Торопливо застегивая на железные пуговицы черную складную шинель, поправлял фуражку и точно трезвел.
— На прежнем месте, в мастерской на станции, мне одевку казенную выдали, не попрекнули, что уходил. Видишь? Новехонькая одевка, со склада, форменная… И прибавку обещали, чин по чину. Так зачем мне хребет напрочь ломать за картошку? — спокойно, грозно спрашивал он. — Да много ли ты мне отвалил, Ванька, этой картошки, вспомни? И все мороженая, наполовину гнилая, жри как свинья… Врешь! — начинал он опять кричать своим страшным ртом. Это ты, свинья безрукая, буржуй, сплутатор, а я про — ле — тарь — ят! И обижать себя не позволю. Не те времена, Ванька! Не знаешь, так я знаю: революция… Мое, заработанное отдай. Пропью! Назло тебе — до полушки! Слобода! Что хочу, то и делаю… Мое право!

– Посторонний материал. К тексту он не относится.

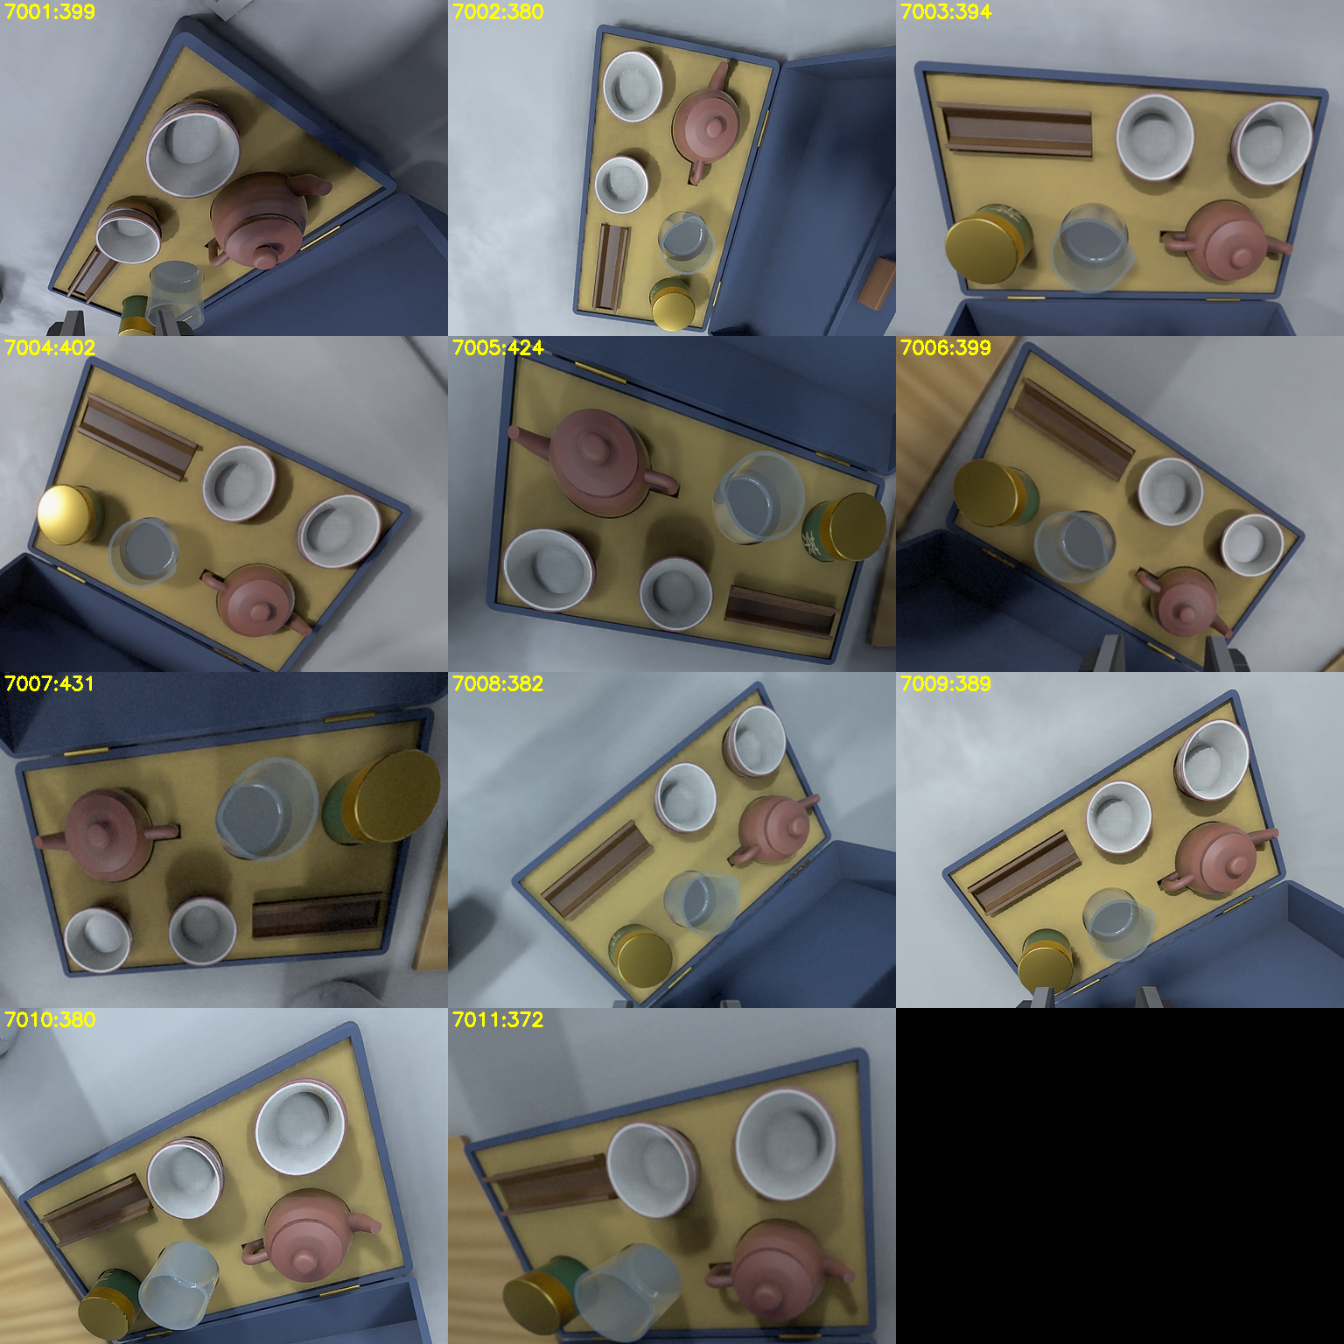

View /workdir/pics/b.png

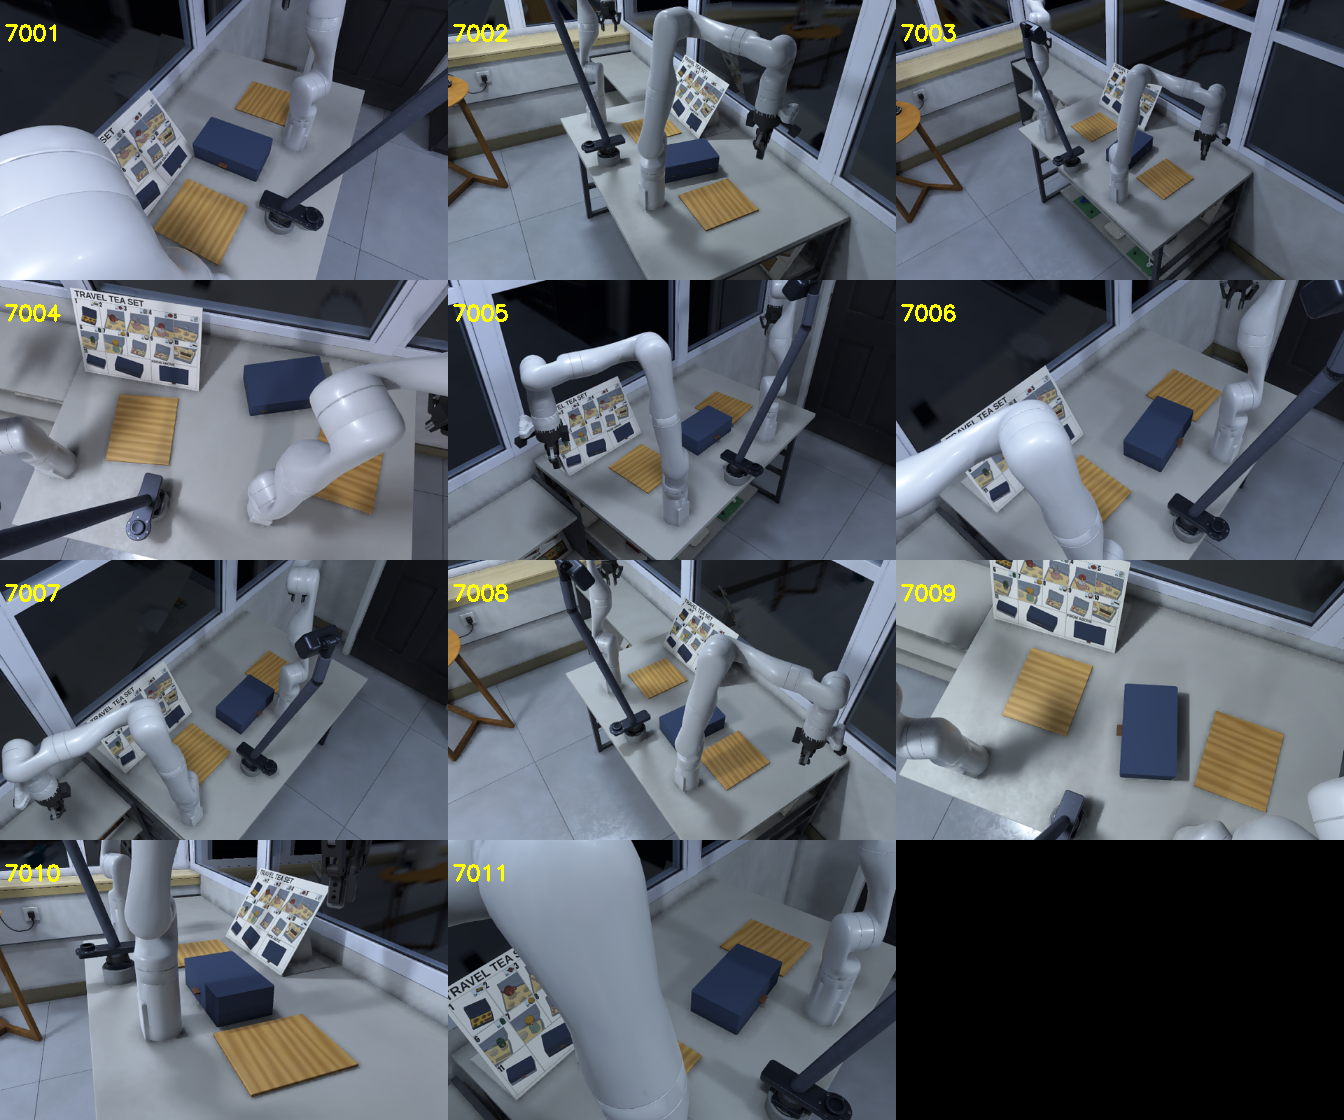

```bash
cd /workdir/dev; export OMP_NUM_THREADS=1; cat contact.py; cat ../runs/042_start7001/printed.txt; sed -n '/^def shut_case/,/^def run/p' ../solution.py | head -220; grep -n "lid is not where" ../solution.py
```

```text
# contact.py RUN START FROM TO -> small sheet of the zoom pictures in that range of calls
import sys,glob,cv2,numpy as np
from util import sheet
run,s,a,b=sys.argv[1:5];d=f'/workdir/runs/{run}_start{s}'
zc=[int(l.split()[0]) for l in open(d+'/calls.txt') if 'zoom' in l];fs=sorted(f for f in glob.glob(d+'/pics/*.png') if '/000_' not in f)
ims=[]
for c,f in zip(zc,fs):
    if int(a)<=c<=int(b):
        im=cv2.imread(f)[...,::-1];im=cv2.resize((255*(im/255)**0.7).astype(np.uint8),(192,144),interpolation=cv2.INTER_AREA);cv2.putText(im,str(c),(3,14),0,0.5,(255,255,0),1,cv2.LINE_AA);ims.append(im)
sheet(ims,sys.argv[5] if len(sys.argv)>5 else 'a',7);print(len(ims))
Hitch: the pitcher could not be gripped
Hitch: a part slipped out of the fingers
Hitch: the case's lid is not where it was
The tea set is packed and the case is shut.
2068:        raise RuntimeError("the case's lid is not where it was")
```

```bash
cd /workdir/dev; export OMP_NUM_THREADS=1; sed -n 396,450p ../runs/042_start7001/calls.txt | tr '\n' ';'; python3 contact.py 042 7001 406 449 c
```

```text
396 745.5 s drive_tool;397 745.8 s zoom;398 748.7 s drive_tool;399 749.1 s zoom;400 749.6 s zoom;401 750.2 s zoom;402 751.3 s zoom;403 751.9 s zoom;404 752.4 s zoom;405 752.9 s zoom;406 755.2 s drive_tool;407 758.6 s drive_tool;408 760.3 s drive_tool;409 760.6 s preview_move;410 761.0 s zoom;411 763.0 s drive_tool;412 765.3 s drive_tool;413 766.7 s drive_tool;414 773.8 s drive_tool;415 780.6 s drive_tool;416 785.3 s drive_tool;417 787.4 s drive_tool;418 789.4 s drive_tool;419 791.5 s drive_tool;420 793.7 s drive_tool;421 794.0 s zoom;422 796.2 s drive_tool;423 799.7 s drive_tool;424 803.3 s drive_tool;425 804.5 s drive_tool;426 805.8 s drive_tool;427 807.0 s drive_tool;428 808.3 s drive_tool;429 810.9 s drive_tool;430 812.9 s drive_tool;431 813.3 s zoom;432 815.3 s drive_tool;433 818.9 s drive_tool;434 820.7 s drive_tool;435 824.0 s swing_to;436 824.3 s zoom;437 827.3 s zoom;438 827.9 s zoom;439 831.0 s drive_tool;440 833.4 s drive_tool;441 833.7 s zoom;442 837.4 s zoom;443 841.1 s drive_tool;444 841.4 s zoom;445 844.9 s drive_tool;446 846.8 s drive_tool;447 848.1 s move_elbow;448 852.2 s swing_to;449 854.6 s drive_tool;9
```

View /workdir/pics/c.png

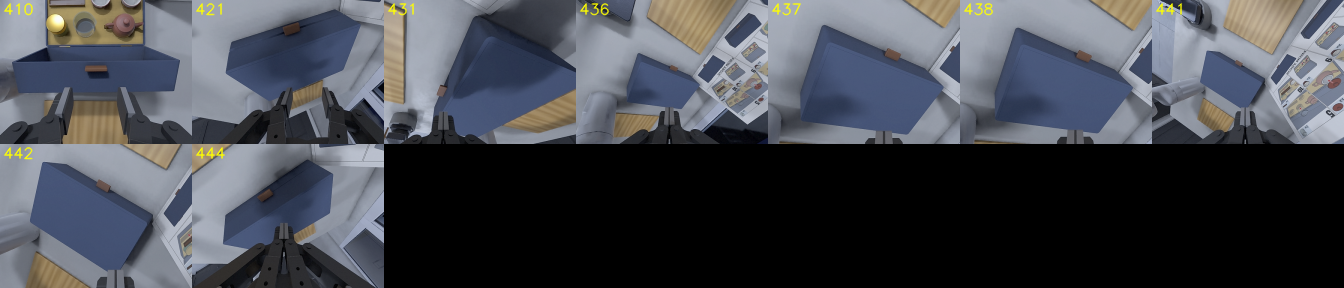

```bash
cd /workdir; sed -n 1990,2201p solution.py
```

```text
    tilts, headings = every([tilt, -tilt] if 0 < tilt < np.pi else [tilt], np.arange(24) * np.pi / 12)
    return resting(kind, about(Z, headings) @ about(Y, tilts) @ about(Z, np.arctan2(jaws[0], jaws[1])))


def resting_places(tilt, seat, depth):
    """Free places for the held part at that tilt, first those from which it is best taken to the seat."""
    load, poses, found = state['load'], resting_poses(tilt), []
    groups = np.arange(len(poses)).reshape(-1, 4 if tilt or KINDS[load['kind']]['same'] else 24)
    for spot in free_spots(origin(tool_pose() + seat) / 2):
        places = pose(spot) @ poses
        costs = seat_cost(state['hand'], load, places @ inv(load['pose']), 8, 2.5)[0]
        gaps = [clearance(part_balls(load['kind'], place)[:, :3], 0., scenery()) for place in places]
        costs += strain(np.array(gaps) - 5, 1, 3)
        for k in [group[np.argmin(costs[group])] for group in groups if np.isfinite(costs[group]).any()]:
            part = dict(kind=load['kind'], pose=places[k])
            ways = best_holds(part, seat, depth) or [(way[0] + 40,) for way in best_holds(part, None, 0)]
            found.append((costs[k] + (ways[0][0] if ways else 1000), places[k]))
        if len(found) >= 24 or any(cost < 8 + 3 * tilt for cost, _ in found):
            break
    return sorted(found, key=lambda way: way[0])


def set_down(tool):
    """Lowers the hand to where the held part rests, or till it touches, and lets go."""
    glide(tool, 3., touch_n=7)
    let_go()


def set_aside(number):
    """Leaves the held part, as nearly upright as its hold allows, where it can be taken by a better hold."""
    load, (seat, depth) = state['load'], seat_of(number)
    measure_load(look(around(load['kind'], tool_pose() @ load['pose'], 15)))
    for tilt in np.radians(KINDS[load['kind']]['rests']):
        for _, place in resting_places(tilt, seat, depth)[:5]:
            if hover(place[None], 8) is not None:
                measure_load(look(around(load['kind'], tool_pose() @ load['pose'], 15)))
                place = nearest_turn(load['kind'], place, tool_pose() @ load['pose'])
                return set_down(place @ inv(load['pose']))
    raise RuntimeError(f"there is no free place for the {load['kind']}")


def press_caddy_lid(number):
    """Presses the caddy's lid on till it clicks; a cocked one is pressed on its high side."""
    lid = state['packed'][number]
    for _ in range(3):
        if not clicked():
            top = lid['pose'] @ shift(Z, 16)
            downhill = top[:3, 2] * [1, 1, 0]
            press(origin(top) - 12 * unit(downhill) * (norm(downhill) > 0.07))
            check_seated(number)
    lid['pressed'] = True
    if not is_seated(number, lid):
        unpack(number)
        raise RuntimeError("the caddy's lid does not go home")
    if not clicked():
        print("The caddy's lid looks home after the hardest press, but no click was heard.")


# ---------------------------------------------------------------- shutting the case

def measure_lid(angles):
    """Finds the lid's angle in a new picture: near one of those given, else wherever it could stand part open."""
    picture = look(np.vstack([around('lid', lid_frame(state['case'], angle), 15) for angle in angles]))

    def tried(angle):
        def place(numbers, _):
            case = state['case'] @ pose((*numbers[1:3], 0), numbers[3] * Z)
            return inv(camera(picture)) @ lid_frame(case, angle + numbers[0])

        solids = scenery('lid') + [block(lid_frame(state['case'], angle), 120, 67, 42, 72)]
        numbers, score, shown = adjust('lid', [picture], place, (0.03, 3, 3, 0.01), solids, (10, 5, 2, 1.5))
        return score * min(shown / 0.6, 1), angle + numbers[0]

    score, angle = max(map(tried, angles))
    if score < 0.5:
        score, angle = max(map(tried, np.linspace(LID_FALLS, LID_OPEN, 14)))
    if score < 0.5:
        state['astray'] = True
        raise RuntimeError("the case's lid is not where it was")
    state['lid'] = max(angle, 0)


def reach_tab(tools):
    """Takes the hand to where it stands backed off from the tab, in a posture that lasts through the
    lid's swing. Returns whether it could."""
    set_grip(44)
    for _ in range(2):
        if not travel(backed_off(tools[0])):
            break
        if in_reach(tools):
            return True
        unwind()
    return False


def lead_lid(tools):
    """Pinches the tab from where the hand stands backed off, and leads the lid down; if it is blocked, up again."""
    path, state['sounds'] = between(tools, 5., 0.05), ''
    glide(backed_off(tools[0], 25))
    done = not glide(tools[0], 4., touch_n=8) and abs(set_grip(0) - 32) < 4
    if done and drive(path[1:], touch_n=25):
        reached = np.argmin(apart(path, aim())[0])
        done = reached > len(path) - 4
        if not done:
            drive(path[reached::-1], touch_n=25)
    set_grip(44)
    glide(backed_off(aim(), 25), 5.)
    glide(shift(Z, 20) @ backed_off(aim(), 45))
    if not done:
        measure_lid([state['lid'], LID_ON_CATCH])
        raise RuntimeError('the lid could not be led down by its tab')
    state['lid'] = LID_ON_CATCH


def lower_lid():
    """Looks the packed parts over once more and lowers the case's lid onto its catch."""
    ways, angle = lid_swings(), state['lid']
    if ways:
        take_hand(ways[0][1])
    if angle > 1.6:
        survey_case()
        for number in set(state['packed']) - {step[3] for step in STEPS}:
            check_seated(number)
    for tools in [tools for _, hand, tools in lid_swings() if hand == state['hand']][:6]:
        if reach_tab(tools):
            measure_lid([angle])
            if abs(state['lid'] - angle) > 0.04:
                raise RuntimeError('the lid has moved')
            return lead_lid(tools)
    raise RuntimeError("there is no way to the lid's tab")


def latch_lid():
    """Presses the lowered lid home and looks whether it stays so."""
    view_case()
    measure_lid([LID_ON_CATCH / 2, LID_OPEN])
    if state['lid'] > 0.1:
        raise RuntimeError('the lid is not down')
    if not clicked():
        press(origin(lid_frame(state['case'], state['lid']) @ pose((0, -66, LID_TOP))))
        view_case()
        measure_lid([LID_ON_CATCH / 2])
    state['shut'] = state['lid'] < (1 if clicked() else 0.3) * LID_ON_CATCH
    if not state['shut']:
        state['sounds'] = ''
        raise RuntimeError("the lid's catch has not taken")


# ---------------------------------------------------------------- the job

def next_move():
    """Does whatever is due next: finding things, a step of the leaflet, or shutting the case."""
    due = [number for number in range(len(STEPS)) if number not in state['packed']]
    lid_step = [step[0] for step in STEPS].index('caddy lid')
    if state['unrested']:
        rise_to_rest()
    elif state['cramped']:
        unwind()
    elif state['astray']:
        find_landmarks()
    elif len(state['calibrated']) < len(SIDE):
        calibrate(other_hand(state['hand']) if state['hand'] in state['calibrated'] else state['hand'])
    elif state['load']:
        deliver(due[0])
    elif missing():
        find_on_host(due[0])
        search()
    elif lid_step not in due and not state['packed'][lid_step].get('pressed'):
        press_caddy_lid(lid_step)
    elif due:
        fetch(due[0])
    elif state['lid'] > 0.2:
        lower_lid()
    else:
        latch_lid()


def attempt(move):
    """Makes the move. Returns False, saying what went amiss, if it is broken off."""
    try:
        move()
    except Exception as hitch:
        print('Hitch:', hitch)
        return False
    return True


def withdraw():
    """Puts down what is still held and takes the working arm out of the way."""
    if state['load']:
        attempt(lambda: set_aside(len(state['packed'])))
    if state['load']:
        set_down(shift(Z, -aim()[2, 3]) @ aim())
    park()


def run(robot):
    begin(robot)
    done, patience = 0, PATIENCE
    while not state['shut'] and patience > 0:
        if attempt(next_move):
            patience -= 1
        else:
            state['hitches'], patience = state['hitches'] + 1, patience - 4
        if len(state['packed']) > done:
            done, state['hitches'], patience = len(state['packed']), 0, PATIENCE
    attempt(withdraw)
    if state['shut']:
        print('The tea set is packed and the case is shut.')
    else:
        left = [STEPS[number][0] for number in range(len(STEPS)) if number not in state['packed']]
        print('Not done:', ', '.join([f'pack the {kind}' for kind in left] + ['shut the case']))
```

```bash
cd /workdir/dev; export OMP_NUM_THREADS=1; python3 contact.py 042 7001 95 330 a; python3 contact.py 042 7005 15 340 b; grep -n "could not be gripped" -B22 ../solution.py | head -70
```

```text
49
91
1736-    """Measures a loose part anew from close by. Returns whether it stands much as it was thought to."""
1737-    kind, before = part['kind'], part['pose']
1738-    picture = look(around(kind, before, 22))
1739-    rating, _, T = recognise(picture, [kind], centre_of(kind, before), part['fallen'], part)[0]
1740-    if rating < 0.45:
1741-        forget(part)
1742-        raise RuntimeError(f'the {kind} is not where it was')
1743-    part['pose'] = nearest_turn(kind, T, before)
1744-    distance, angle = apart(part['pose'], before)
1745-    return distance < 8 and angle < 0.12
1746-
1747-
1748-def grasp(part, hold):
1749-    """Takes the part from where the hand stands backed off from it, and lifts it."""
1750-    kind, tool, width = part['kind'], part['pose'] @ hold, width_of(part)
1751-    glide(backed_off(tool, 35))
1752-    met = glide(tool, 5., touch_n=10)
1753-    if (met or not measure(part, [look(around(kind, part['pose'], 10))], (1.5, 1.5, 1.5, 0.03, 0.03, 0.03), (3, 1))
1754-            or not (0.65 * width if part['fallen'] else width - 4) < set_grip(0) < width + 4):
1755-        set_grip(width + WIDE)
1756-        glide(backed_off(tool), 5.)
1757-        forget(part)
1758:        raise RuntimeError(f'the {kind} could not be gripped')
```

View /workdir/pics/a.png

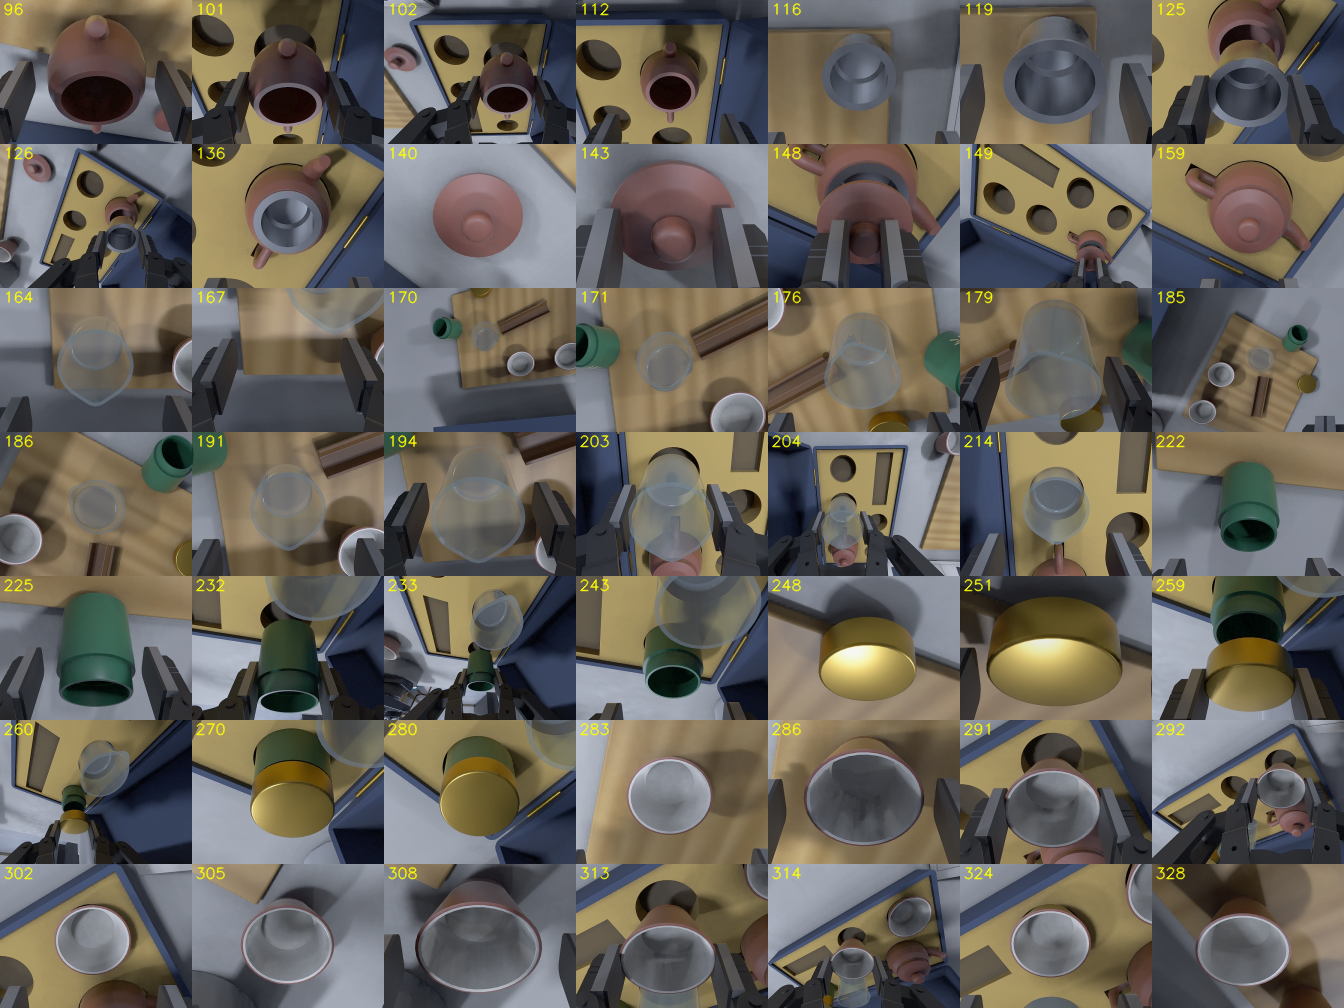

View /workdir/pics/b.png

— Дай дураку волю, он две возьмет, — бормотал, гудел церковным баском Максим Фомичев, набожник, сторонясь Косоротого. Чистенький, кругленький, красненький, как пасхальное яйцо, с блестевшими из-под картуза лампадным маслом волосами, икая от сытого разговенья, дядя Максим брезгливо поджимал губы. — Морду не перекстил в светлое Христово воскресенье, а шары, гля — кось, успел налить полнехонькие, через края. Смотреть, ик!.. противно, тьфу! плевался он.
И поучал народ, бубнил колоколом:
— Вот они, рабочие-то, полюбуйтесь на них: царя прогнали, ик!.. подобрались к хозяевам. И все им мало и плохо… Ишь развонялся, пьянчуга, прости господи, беспортошная!
— Полно, Максим Харитоныч, осуждать людей, ведь пасха, со всеми христосуются, — остановили его бабы.
И брат его, Павел, длинноногий праведник, не поспел присоединиться своим набожным тенорком, показать, по обыкновению, какие они, Фомичевы, завсегда во всем дружные, хотя и громко делились и живут теперь врозь. «Сами врозь, а душа у нас завсегда вместе», — говорили они, оправдываясь, крестясь.